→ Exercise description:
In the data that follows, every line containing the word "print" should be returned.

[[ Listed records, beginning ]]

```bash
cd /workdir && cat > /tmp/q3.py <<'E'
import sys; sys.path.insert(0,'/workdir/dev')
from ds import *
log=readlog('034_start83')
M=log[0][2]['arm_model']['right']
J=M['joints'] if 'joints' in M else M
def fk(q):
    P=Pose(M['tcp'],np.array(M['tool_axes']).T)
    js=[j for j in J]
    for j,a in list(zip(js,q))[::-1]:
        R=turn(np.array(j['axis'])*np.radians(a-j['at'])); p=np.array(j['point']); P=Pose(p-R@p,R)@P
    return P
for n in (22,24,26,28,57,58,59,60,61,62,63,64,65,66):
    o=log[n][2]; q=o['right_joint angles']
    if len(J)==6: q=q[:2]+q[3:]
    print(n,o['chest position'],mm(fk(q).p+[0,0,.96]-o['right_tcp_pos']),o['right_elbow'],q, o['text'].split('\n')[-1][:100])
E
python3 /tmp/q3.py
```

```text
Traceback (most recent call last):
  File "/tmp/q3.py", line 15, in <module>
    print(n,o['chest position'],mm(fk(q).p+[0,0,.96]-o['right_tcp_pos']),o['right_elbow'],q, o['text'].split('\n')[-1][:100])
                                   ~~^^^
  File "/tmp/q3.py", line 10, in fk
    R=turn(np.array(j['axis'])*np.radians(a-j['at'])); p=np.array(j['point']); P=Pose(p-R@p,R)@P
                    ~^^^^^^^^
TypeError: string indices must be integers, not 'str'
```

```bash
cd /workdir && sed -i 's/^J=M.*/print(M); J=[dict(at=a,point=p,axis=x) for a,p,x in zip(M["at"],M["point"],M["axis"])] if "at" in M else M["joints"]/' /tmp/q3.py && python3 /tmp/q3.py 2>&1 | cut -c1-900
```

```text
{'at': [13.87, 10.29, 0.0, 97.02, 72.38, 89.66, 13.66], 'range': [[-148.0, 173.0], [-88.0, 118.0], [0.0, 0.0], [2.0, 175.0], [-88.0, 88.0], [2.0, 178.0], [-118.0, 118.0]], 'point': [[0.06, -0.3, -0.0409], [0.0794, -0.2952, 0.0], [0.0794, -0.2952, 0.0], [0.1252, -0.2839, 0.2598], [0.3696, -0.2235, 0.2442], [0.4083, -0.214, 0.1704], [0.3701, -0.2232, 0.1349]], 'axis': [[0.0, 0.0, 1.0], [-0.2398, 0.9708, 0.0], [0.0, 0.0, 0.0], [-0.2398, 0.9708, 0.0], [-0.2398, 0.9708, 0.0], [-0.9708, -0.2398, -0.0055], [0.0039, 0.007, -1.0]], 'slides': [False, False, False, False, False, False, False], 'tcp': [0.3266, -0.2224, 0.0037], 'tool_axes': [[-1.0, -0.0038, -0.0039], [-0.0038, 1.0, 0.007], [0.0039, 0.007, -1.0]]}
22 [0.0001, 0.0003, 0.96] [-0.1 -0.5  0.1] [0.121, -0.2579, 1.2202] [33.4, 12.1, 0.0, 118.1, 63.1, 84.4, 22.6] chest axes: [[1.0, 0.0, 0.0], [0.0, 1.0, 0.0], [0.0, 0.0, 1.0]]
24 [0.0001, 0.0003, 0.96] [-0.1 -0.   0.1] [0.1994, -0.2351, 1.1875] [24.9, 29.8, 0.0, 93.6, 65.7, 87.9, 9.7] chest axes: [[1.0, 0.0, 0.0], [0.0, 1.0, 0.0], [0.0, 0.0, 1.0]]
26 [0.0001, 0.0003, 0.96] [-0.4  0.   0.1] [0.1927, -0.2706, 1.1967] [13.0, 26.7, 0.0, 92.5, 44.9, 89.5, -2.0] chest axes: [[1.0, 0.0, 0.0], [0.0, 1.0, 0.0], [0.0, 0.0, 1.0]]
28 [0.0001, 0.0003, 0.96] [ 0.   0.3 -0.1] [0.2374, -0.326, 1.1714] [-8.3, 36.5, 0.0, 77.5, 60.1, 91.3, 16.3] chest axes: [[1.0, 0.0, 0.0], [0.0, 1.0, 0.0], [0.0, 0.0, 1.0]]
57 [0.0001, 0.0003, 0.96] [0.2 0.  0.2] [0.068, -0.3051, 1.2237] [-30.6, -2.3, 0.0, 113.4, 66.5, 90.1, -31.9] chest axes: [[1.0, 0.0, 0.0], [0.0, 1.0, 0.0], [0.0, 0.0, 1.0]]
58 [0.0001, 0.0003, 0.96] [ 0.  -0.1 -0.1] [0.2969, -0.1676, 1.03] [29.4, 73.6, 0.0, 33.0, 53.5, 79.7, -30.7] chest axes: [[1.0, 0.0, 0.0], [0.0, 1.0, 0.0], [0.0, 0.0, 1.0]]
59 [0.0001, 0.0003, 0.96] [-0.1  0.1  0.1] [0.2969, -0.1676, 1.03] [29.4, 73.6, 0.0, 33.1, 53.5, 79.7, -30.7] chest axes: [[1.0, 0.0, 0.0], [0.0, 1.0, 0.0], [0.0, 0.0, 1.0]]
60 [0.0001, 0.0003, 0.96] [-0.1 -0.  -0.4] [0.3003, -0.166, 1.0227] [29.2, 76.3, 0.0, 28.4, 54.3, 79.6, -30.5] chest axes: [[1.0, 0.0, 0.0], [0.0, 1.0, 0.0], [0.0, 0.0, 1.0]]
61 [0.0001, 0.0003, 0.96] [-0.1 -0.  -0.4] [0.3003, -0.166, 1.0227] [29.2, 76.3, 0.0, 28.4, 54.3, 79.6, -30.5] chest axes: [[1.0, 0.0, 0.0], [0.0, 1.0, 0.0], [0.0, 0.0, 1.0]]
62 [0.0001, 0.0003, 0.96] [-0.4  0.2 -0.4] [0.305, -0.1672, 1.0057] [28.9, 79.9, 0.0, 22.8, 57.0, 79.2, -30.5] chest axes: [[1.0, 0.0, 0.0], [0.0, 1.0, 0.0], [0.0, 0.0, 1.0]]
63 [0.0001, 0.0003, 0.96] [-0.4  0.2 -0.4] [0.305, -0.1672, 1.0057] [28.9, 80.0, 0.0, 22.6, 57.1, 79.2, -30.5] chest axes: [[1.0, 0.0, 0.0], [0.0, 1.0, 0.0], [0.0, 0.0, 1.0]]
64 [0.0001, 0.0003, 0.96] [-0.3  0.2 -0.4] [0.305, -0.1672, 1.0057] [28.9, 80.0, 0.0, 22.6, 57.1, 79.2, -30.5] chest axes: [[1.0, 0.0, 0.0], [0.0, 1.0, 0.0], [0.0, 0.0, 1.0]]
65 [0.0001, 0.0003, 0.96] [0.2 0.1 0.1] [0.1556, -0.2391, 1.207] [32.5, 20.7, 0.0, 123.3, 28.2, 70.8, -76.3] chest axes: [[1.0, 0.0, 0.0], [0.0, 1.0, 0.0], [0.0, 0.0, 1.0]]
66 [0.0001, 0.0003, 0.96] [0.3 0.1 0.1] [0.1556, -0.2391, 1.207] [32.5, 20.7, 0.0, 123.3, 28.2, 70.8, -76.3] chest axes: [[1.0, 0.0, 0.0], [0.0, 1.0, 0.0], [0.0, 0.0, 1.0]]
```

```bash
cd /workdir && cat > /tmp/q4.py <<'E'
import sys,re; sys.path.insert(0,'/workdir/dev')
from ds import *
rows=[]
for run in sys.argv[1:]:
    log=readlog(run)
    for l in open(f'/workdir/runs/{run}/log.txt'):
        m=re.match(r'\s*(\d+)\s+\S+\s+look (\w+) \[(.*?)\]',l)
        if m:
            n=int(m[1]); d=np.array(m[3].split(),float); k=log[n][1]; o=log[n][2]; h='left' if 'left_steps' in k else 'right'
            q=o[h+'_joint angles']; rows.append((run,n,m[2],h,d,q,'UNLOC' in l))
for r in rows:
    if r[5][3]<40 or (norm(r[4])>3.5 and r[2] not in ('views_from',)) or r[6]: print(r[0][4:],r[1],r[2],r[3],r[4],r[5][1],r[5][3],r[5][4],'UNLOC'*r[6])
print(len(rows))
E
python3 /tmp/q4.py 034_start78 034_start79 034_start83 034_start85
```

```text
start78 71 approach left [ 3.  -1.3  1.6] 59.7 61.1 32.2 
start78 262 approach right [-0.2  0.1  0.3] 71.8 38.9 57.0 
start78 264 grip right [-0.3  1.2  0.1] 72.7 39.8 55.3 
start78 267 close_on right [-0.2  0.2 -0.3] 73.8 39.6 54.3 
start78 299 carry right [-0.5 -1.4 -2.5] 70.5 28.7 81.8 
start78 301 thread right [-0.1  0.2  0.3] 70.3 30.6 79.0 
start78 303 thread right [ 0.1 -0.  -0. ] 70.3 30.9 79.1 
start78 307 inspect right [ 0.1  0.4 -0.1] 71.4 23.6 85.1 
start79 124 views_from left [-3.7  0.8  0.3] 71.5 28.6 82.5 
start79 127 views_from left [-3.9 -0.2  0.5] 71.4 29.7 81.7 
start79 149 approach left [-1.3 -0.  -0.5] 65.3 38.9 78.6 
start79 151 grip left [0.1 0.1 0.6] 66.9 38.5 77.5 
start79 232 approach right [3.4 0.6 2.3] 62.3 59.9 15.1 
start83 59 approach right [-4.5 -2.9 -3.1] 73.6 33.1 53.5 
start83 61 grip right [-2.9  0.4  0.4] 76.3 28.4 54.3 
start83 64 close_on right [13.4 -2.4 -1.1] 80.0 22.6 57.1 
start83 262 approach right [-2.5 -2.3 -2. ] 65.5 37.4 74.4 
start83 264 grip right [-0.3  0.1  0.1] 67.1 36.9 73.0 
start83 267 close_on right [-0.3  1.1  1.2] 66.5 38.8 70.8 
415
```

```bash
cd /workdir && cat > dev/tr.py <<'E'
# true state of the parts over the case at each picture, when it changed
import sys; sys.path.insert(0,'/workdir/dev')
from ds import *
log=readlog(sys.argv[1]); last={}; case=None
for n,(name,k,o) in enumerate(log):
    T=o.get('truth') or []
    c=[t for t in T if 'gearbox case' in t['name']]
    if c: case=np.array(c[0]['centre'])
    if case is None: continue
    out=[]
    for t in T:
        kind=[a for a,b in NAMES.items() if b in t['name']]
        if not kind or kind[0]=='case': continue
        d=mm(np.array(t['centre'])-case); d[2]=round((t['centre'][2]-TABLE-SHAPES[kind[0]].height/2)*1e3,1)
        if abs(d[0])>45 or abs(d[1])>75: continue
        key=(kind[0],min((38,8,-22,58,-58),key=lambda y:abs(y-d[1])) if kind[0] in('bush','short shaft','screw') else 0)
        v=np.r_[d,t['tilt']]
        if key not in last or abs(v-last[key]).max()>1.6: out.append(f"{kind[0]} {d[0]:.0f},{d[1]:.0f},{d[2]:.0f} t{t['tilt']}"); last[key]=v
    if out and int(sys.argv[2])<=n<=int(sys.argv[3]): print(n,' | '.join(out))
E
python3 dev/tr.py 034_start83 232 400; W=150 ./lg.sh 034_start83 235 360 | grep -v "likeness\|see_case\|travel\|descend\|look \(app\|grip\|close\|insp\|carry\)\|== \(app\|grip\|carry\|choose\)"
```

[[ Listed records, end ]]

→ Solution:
    print(n,o['chest position'],mm(fk(q).p+[0,0,.96]-o['right_tcp_pos']),o['right_elbow'],q, o['text'].split('\n')[-1][:100])
    print(n,o['chest position'],mm(fk(q).p+[0,0,.96]-o['right_tcp_pos']),o['right_elbow'],q, o['text'].split('\n')[-1][:100])
cd /workdir && sed -i 's/^J=M.*/print(M); J=[dict(at=a,point=p,axis=x) for a,p,x in zip(M["at"],M["point"],M["axis"])] if "at" in M else M["joints"]/' /tmp/q3.py && python3 /tmp/q3.py 2>&1 | cut -c1-900
    if r[5][3]<40 or (norm(r[4])>3.5 and r[2] not in ('views_from',)) or r[6]: print(r[0][4:],r[1],r[2],r[3],r[4],r[5][1],r[5][3],r[5][4],'UNLOC'*r[6])
print(len(rows))
    if out and int(sys.argv[2])<=n<=int(sys.argv[3]): print(n,' | '.join(out))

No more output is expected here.